HIV

Ekaterina Dadachova of the Albert Einstein College of Medicine in the U.S., in collaboration with Arturo Casadevall, proposes to use radioimmunotherapy as a strategy to eliminate HIV-infected cells in patients on anti-retroviral therapy. Targeting viral antigens on these cells with radioactivity-armed antibodies could lead to HIV eradication. This project's Phase I research demonstrated that radioimmunotherapy can kill HIV-infected primary human cells in conjunction with anti-retroviral therapy (ART) and that this antibody can also reach HIV-infected cells in the central nervous system.

Roozbeh Ghaffari, Patrick Beattie, Jason Rolland and Jeff Carbeck of Diagnostics For All & MC10 Inc. will develop disposable paper-based diagnostics devices embedded with optoelectronics, allowing quantitative colorimetric analysis for HIV viral load monitoring. This platform addresses practical limitations of current image capture methodologies and eliminates the need for external readers.

Because HIV infection activates naturally-dormant endogenous retroviruses (ERV) in human cells, Jonah Sacha will target T cells against these ERV antigens.

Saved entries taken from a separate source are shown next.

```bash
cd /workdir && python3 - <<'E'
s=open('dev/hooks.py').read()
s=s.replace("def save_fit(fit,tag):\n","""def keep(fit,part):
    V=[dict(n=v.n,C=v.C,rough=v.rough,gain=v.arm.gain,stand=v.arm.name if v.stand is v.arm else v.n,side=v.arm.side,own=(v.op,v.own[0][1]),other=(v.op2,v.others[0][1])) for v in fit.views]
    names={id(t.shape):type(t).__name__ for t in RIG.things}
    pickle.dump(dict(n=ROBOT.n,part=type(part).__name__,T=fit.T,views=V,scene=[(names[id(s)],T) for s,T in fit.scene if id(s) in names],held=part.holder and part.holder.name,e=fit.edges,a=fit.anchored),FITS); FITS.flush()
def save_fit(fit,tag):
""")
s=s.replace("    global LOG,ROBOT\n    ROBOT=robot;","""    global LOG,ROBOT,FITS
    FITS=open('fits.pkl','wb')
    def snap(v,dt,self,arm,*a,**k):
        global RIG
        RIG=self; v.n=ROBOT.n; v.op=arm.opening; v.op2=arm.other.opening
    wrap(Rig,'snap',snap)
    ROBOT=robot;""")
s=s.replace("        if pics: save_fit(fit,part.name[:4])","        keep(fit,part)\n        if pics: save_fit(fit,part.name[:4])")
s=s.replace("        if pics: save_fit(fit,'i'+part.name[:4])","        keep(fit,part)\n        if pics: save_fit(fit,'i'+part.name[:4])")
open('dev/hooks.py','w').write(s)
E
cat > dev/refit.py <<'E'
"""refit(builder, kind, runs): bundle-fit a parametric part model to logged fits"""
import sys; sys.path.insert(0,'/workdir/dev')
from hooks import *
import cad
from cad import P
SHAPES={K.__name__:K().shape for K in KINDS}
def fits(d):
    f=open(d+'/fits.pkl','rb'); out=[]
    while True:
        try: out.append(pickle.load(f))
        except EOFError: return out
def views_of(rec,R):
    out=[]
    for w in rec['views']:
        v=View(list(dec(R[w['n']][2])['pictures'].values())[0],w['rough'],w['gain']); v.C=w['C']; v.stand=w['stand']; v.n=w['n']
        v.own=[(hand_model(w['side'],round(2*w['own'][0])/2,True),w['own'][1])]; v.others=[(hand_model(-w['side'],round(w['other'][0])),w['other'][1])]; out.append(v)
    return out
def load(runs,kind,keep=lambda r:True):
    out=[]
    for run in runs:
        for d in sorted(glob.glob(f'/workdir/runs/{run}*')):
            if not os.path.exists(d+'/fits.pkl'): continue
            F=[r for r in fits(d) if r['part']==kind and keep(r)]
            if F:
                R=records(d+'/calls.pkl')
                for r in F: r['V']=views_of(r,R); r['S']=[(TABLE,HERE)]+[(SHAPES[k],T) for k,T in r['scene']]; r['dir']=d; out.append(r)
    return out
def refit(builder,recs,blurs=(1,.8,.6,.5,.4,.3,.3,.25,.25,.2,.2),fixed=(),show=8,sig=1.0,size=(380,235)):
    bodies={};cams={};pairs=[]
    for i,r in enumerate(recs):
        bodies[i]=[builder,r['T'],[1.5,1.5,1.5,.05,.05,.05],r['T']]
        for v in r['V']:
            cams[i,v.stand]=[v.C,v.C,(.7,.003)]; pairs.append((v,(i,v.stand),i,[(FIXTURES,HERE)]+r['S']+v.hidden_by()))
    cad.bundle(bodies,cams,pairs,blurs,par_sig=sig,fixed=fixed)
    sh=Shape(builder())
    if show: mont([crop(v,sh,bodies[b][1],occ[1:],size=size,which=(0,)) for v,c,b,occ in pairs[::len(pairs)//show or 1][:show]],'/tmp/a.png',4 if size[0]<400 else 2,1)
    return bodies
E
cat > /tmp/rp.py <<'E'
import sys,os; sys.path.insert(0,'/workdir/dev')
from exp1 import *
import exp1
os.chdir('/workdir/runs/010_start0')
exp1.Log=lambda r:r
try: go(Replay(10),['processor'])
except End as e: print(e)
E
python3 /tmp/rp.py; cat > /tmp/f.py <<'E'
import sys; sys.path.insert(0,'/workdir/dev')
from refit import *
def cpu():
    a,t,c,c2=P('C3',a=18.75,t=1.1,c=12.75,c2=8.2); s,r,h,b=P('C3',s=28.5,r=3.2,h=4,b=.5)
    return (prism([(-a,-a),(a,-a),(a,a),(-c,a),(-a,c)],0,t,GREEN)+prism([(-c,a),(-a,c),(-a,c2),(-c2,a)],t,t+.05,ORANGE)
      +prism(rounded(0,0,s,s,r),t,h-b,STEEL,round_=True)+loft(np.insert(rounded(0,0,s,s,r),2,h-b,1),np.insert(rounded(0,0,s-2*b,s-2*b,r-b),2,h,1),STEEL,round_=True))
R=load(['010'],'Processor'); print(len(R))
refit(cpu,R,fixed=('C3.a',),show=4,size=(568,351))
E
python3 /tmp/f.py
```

Such targeting to eliminate HIV infected cells could be the basis for new host-directed vaccines. In this project's Phase I research, Sacha and collaborators demonstrated that ERV-specific antibodies are specifically triggered by infection with an exogenous retrovirus like SIV or HIV.

Antibodies and the complement system work together to specifically detect and clear viruses, but they are circumvented by HIV, which hides itself and the cells it infects by hijacking host proteins such as CD59. Qigui Yu of Indiana University School of Medicine in U.S. will attempt to unmask HIV and HIV-infected cells and render them susceptible to antibody-complement attack. In this project’s Phase I research, Yu and his team identified a potent, specific, and non-toxic inhibitor of human CD59, which is used by HIV to escape destruction by antibody-complement attack.

Patrick Kiser of the University of Utah in the U.S. will design a vaginal gel that blocks HIV by becoming impermeable in response to the pH change induced by the presence of semen, and includes a polymer engineered to bind to HIV surface proteins to halt viral transport to susceptible tissues and HIV target cells. In this project's Phase I research, Kiser and his team engineered a synthetic polymer that has many of the properties of mucus, and demonstrated that the polymers slow or stops the movement of cells in the presence of semen.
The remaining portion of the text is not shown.